C'est pourquoi le professionnel suggère de ne pas se livrer à une véritable chasse aux sorcières au sein de l'entreprise. «Faisons déjà appliquer la loi avant de vouloir aller plus loin!», souligne-t-il. Selon les métiers et les postes, les risques diffèrent. En effet, les conséquences de la drogue ou de l'alcool ne sont pas les mêmes selon si le salarié est assis à son bureau ou s'il se trouve en haut d'un échafaudage ou aux commandes d'une machine dangereuse.

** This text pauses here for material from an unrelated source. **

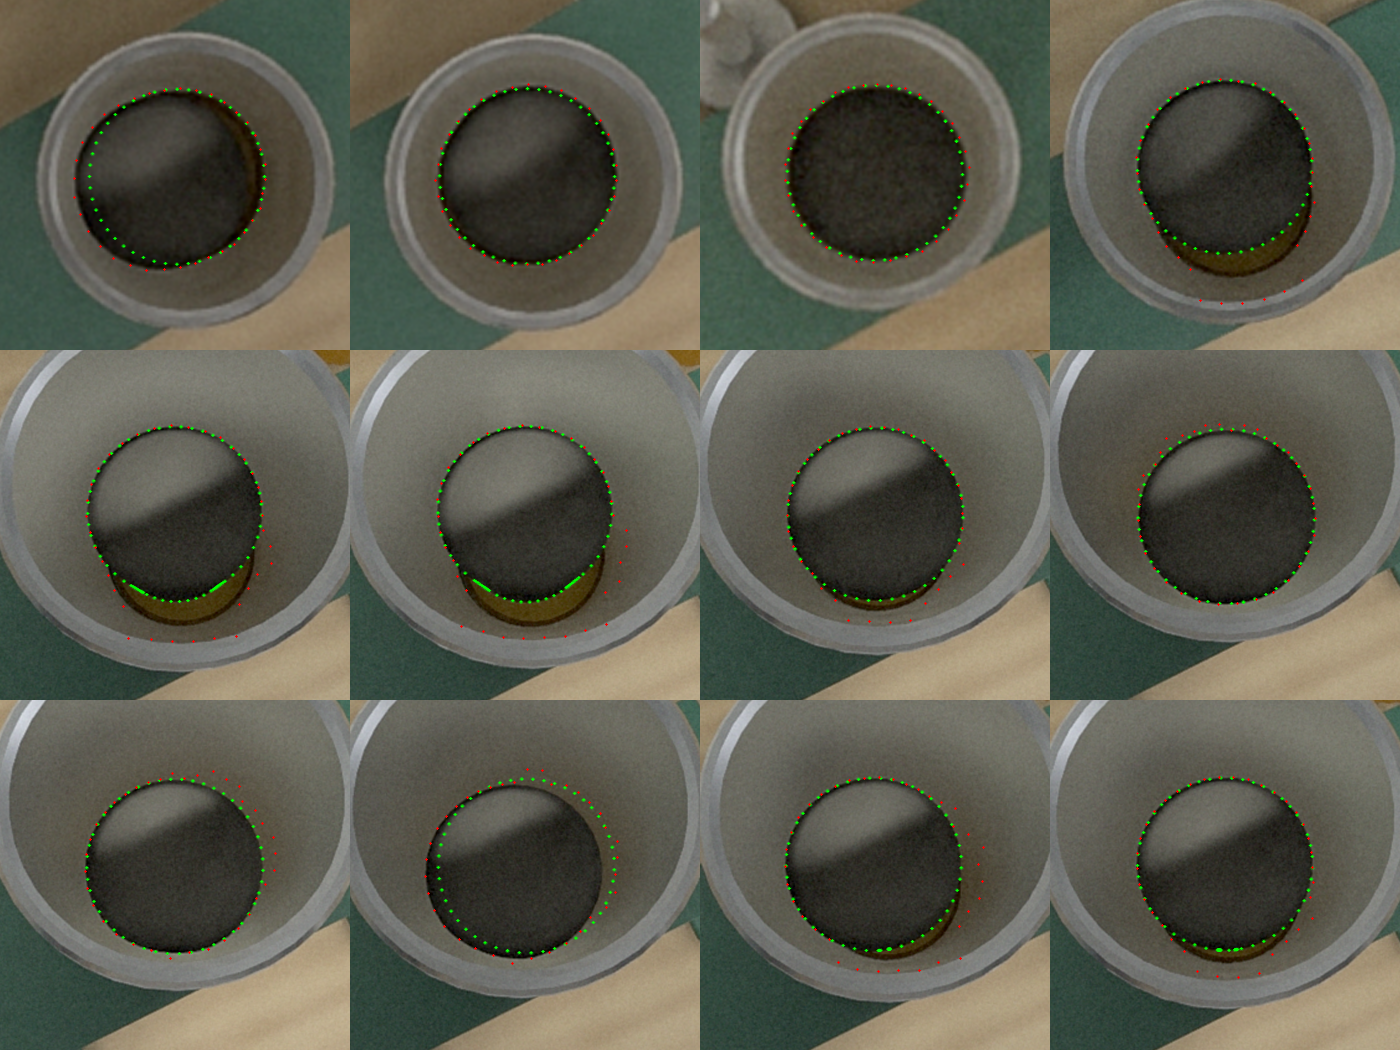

Le règlement intérieur: un prérequis essentiel

Parmi l'éventail de dispositifs à mettre en place, le règlement intérieur doit fixer le cadre de la politique de l'entreprise vis-à-vis des drogues et de l'alcool. Il permet notamment de préciser les conditions dans lesquelles les salariés peuvent être contrôlés et les sanctions pouvant être prises par l'entreprise. Parallèlement, il est essentiel de sensibiliser les collaborateurs à cette problématique pour gagner leur adhésion. «Au-delà du règlement intérieur, il faut établir le dialogue, accomplir un travail pédagogique permanent et fournir beaucoup d'explications sur les risques encourus », précise Jean-Paul Jeannin.

Pour éradiquer les problèmes de drogue et d'alcool en entreprise, il faut trouver le juste équilibre entre dialogue et sanction, entre la vigilance obligatoire de l'employeur et le respect des libertés individuelles des salariés. C'est pourquoi les dépistages ne peuvent être systématisés, même sur les postes reconnus à risque. Un travail d'équilibriste, qui nécessite l'implication de tous les collaborateurs au sein de l'entreprise.